O adepto fora da multidão
TEMOS de pensar nos clubes, claro, no espetáculo. Precisamos, em todo o caso, também de considerar o adepto, no que ele próprio cessa de ser sem a multidão na qual se punha. Ficará o mesmo? Apreciará da mesma maneira as coisas de que gostava antes?
Presumivelmente, não. Poderíamos consultar os clássicos, como o Psicologia das Multidões, de Gustave Le Bon, o francês central na história destes estudos das massas. Por lá se compreende melhor o que o nosso instinto nos diria sempre; ou talvez só nos permitisse sentir: a multidão, hipnótica, faz-nos descer degraus sociais, contagia-nos, infeta, leva-nos a fazer coisas que sozinhos jamais faríamos, torna-nos violentos, guardados num anonimato fuzilador - uma espécie de cobardia.
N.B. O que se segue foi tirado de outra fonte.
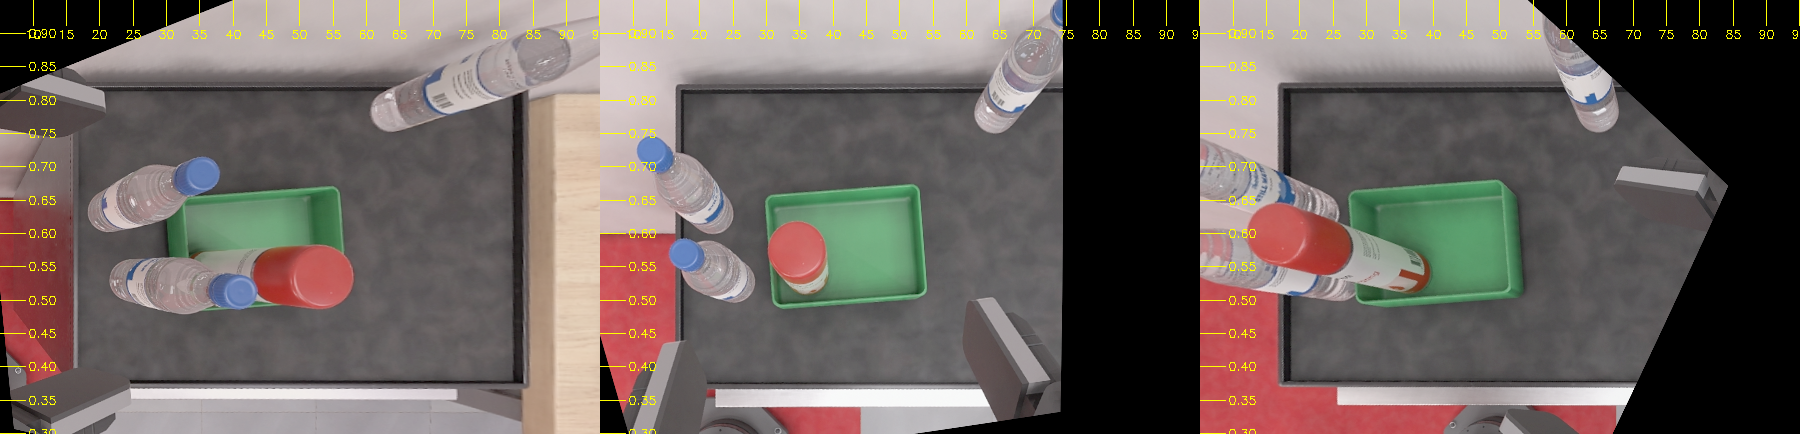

Le Bon escreveu textos determinantes sobre o tema, em particular acerca da explosão de multidão que foi a Revolução Francesa. Mas há outros, recentes, também interessantes. Recomendo, então, A Sabedoria das Multidões, de James Surowiecki, que não é tão social, é mais económico, mais comercial, de marketing, no qual podem ler-se exemplos e histórias. Recorda-se, a propósito, a de uma multidão que, numa feira de gado, acerta no peso de um boi justamente pela média das estimativas individuais de todos os elementos que a compunham.
O que se perguntaria, nesta altura, a um qualquer adepto limitado a ver o futebol fora da sua confortável multidão, em casa, quando a cada quinze dias o fazia na romaria ao estádio, é se ele será o mesmo no final de tudo isto. Se ele, ao não partilhar no estádio os aplausos e as vaias com os seus pares, acabará inevitavelmente por perder um certo conhecimento precioso que acumulara sobre as coisas que via de perto e em grupo.
No fundo, saberemos ainda, quando toda esta loucura passar por nós, acertar juntos no peso exato de um boi?